GUIDOS and GOOMBAS are both synonymous terms used to describe a certain, very ethnic Italian-American, which usually resides in small New Jersey and New York neighborhoods known as Little Italies. When you take all of the children and grandchildren of Italian immigrants from all the different regions of the boot and throw them together, you have your Little Italy neighborhoods in America, and the GUIDO/GOOMBA subculture emerges. Things get translated and changed and carry on onto the next generation, but the Italian root is still there. The residen ts are special types of Italian-Americans who usually fit a lot of the Hollywood stereotypes, because they are pretty entertaining characters. And this is an east coast subculture that existed long before the movies or TV decided to portray it.
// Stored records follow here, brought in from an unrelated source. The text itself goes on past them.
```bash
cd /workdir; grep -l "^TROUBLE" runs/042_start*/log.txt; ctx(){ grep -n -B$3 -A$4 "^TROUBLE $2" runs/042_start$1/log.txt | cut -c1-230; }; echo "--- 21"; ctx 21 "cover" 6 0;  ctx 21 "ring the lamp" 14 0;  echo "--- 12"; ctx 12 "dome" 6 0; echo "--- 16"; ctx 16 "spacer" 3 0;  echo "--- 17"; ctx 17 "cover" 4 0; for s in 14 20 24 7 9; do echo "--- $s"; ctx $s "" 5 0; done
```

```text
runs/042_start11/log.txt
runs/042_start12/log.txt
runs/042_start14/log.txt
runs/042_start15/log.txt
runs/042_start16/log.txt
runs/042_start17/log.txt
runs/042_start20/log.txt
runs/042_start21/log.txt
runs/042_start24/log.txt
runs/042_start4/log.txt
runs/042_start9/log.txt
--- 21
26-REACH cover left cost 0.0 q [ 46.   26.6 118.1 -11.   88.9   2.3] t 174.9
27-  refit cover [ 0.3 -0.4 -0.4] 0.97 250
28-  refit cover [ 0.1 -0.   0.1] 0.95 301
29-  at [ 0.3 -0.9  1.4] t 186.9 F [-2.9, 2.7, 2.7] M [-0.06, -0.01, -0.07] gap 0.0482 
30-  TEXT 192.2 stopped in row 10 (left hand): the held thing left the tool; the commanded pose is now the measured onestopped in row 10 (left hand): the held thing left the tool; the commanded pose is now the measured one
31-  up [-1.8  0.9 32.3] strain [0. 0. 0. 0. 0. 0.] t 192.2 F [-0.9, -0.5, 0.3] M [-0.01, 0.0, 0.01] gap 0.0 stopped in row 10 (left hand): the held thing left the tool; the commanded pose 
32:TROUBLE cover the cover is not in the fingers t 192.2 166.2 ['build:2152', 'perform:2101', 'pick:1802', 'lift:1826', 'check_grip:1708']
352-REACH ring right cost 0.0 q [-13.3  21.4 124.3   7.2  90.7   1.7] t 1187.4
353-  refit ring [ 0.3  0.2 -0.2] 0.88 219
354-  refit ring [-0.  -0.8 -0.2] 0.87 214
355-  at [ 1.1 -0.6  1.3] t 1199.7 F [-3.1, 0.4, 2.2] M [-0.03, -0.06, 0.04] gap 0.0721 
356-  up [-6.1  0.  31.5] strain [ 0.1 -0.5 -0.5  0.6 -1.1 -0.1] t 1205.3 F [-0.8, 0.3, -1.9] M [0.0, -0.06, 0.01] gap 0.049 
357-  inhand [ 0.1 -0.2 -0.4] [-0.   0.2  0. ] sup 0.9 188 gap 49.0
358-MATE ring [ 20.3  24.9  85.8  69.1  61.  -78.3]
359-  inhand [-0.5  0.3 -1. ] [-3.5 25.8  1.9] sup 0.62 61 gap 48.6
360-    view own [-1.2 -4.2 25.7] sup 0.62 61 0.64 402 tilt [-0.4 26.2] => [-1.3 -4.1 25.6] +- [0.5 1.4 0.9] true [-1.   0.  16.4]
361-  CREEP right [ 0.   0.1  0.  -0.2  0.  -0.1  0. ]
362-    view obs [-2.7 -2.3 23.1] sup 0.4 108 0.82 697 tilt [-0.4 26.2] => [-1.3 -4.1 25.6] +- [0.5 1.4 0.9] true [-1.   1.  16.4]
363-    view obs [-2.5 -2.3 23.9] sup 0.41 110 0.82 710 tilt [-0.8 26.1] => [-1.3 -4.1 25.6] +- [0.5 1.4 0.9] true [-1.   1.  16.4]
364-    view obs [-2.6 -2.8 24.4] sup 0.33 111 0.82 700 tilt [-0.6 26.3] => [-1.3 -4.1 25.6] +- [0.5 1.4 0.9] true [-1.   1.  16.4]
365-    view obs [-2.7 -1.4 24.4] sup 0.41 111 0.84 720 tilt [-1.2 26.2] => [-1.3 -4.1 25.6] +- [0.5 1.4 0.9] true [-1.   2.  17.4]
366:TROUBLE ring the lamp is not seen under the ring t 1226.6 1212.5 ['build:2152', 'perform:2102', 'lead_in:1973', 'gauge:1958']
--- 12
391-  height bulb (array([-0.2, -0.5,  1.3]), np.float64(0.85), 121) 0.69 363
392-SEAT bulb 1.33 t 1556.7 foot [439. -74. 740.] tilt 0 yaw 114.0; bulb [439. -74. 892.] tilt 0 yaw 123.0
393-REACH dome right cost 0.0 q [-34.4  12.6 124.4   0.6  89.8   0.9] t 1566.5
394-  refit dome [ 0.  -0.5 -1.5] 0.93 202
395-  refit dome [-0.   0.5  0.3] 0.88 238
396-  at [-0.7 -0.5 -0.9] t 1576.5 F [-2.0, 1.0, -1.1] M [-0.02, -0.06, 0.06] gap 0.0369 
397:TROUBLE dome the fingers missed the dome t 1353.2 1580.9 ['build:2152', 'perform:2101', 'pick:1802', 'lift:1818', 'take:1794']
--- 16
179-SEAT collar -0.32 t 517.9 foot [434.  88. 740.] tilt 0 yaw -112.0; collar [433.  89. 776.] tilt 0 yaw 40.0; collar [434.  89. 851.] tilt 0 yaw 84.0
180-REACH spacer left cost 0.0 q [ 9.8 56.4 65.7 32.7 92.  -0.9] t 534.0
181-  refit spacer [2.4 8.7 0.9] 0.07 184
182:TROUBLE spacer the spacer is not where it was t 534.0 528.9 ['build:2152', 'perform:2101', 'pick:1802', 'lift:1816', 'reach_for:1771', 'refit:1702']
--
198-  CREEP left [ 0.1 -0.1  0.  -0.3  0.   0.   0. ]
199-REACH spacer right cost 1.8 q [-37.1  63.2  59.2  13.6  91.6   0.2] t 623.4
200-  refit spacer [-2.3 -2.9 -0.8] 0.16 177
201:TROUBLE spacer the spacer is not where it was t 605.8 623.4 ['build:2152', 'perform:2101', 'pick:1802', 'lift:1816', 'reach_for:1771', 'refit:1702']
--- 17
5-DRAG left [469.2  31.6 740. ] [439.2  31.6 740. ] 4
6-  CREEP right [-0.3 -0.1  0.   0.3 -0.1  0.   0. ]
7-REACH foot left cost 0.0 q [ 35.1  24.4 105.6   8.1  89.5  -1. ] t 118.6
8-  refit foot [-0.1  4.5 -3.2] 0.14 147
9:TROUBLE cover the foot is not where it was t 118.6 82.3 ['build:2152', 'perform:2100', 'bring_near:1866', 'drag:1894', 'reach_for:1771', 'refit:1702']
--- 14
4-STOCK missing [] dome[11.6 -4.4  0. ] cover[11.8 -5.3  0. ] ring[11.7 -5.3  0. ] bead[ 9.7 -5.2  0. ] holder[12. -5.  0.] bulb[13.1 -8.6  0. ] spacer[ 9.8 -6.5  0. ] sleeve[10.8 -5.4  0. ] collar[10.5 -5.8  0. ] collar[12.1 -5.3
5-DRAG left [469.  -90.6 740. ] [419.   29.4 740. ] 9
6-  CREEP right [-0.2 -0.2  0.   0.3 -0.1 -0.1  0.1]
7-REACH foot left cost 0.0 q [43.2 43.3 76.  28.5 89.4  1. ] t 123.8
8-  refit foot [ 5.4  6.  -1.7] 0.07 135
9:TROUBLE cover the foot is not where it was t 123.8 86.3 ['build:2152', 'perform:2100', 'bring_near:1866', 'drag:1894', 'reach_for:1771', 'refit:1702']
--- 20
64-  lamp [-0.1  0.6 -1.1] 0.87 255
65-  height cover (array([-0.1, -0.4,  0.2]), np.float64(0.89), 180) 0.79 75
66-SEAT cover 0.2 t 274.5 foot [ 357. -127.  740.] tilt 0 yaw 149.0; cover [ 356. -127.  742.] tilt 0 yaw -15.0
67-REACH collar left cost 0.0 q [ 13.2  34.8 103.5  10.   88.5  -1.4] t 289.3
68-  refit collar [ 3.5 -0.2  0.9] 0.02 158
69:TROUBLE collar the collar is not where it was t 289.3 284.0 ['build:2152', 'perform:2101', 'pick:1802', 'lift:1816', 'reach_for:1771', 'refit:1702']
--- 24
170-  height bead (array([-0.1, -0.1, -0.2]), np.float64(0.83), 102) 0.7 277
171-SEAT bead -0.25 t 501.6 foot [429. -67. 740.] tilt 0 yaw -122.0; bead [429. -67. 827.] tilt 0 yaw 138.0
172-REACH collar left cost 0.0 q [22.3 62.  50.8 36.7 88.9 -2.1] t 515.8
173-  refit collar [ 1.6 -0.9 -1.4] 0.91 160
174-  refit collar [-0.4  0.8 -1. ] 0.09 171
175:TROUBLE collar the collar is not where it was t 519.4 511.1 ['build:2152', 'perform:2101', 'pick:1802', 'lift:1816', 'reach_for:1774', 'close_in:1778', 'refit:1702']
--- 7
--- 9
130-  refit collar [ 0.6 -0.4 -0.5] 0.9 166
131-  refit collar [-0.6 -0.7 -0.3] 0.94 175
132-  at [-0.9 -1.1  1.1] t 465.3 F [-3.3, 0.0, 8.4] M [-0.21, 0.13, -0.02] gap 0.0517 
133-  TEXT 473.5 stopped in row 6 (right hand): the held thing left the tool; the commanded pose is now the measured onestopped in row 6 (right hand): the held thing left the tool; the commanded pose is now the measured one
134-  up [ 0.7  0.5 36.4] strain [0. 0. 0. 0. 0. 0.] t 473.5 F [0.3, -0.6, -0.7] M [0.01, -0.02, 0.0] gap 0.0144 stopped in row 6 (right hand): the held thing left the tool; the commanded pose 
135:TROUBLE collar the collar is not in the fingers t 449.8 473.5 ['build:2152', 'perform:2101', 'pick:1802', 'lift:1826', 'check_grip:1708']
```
It's a special distinction made to certain guys who like Italian things over “meddigan” (white bread waspy) things.

I am proud to say I am one of these characters. We do things to the extreme when it comes to showing off pride for this particular east coast subculture! There’s a special look that separates the GUIDO from a regular American of Italian descent, and from some fool who doesn't have a clue about his heritage. We have certain speech patterns, ways of dress, attitudes and ideas, but we all truly love family, friends, and things that derive from Italy. See, we love to play up all the stereotypes (because most are true). And that love revolves around incorporating something Italian into each day. Whether it's clothes, food, or cars—if it has roots from the boot, it's always better. As long as you have an Italian name and several nicknames, use hand gestures, speak with the GOOMBA slang dialect in that Jersey or Brooklyn accent, and have that unmistakable strut when you walk, you got it a ll as far as I’m concerned.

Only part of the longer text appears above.